Shabbos 100

“The object must actually land in order for the one who threw it to be liable.”

It is worth mentioning that we Daf Yomers have reached the 100th portion of the Shabbos Tractate. This has been an especially difficult text with a lot of analysis on what it means to cross public and private domains on Shabbat, impurity and the aerodynamics of throwing. Along the way, there has been insight into what it was like for our ancestors to live in the desert and their remarkable feat of building the grand Tabernacle under the open sky. There was an examination of great men such as King David who were also human and flawed in the way that human beings can be. And it has all been told within the context of what is allowable in the public domain on Shabbat.

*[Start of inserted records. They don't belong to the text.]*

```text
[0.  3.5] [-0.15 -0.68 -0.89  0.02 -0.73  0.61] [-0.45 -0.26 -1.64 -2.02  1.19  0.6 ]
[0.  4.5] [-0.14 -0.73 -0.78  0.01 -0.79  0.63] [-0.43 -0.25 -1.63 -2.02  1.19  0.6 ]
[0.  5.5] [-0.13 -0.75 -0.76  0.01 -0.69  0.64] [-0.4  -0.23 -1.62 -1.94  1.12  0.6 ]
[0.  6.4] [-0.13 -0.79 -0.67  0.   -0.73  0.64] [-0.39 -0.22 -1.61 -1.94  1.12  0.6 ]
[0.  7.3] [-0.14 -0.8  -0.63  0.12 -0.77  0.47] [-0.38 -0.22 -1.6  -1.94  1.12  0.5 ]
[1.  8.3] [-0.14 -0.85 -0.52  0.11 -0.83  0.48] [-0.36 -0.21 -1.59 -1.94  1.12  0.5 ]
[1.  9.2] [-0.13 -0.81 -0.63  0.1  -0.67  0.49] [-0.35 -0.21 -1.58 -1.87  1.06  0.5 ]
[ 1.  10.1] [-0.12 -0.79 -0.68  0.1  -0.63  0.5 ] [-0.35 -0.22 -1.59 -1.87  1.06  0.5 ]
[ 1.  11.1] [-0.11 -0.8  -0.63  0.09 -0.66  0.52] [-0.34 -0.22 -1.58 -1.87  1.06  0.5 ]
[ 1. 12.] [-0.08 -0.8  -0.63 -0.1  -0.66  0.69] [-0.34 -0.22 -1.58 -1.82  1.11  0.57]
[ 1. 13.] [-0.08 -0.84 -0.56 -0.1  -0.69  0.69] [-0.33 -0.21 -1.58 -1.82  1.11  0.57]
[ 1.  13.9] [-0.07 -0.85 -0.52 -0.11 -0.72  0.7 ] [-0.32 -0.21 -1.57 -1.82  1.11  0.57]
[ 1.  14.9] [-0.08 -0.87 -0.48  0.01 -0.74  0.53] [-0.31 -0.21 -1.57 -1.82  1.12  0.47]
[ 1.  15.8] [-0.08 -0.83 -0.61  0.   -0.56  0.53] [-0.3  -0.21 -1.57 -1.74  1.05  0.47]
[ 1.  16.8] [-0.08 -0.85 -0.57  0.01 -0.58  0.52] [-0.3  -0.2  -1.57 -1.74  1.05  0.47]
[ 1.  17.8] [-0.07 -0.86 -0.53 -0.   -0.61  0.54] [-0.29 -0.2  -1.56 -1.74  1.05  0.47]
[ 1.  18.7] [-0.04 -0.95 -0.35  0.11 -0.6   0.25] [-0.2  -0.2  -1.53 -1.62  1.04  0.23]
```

This Tractate started about one week before New York instituted a shelter-in-place order and it has been a little more than 100 days that I have been living my life mostly virtually on Zoom in my one-bedroom apartment. I have found relevancy to the coronavirus in the daily readings that discussed impurity and traversing private and public domains. There was a passage on the biblical form of leprosy that required a 14-day quarantine period before a Rabbi could determine if the afflicted was able to return to society, which is the required quarantine period if someone is exposed to the virus. And there was the joining of balconies in the text a few days ago to form a single private space across a public thoroughfare that resonated with how many of us in New York City are living our lives in rear windows.

This has been a rapid reading exercise and I have never tried to both keep up and delve deeply into the text. I have settled for simply keeping up. I anticipate doing this 7 ½ year cycle again (God willing) when I can go a deeper into the text. If I tried to dissect the richness of the text each day, I would never have been able to keep up. So, I find one thing in each day’s reading that resonates. There are so many other posts by those much more expert than I that explain in more detail the meaning of each day’s text. I have been trying each day to just find a small sense of relevancy to the life I live now.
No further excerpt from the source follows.